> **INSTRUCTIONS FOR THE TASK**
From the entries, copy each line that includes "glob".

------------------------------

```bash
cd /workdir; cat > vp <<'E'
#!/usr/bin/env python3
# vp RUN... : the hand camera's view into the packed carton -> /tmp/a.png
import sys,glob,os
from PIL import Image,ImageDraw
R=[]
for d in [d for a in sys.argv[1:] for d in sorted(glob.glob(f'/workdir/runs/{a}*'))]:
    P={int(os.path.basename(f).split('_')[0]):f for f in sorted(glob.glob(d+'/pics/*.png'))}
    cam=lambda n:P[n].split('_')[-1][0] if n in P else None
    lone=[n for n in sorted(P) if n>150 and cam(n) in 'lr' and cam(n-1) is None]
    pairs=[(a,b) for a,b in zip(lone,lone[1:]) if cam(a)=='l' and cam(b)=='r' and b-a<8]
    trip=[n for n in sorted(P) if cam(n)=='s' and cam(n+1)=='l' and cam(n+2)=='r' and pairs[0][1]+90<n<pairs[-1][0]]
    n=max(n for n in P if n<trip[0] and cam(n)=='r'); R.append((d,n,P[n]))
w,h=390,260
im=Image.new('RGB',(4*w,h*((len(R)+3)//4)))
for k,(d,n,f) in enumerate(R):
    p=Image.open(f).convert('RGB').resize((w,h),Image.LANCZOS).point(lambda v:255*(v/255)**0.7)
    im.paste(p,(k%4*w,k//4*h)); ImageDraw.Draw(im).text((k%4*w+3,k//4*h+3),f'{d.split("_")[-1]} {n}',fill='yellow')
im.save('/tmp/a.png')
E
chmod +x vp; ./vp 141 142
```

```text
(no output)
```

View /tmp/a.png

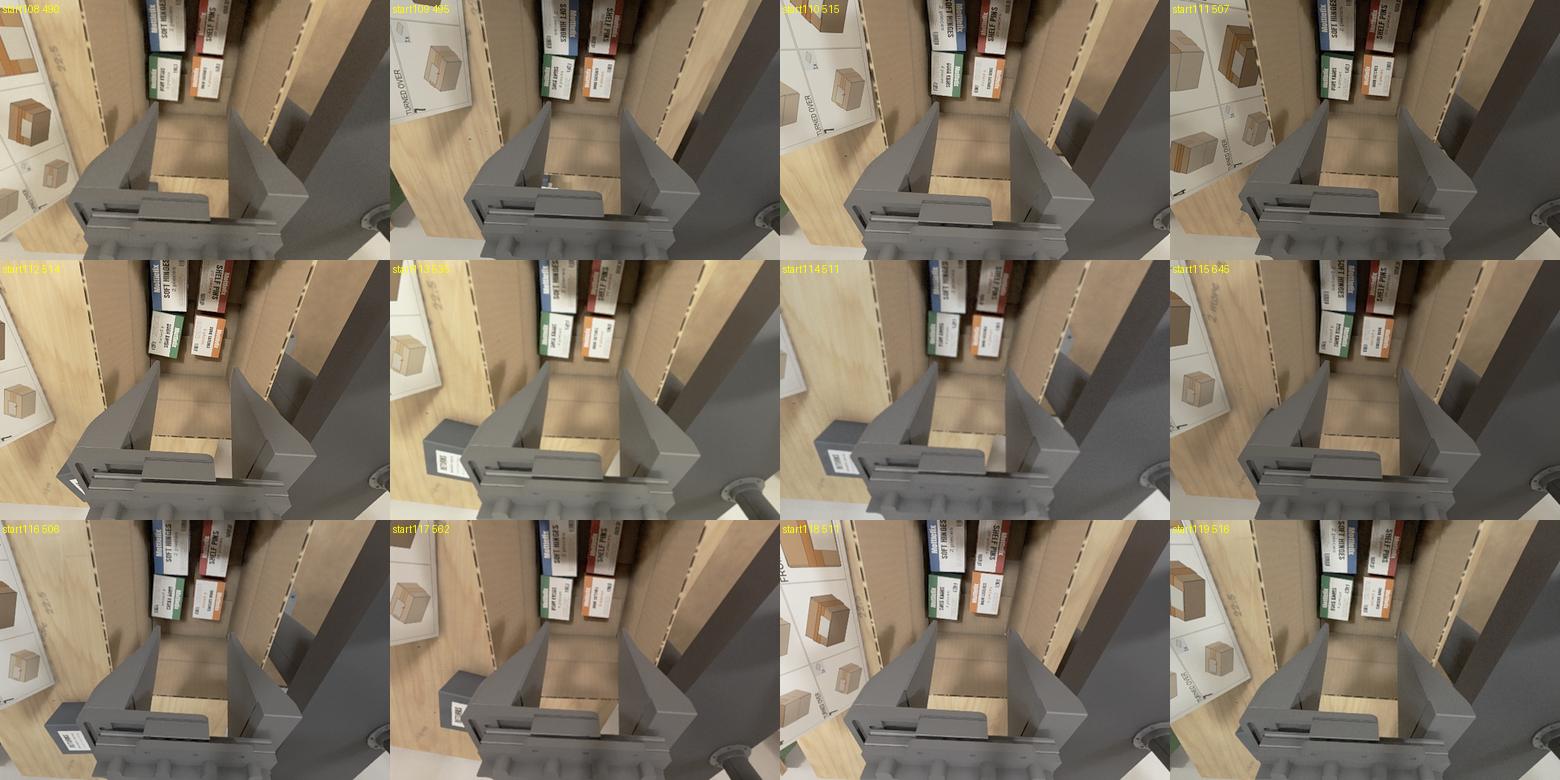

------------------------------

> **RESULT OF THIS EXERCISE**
import sys,glob,os
for d in [d for a in sys.argv[1:] for d in sorted(glob.glob(f'/workdir/runs/{a}*'))]:
    P={int(os.path.basename(f).split('_')[0]):f for f in sorted(glob.glob(d+'/pics/*.png'))}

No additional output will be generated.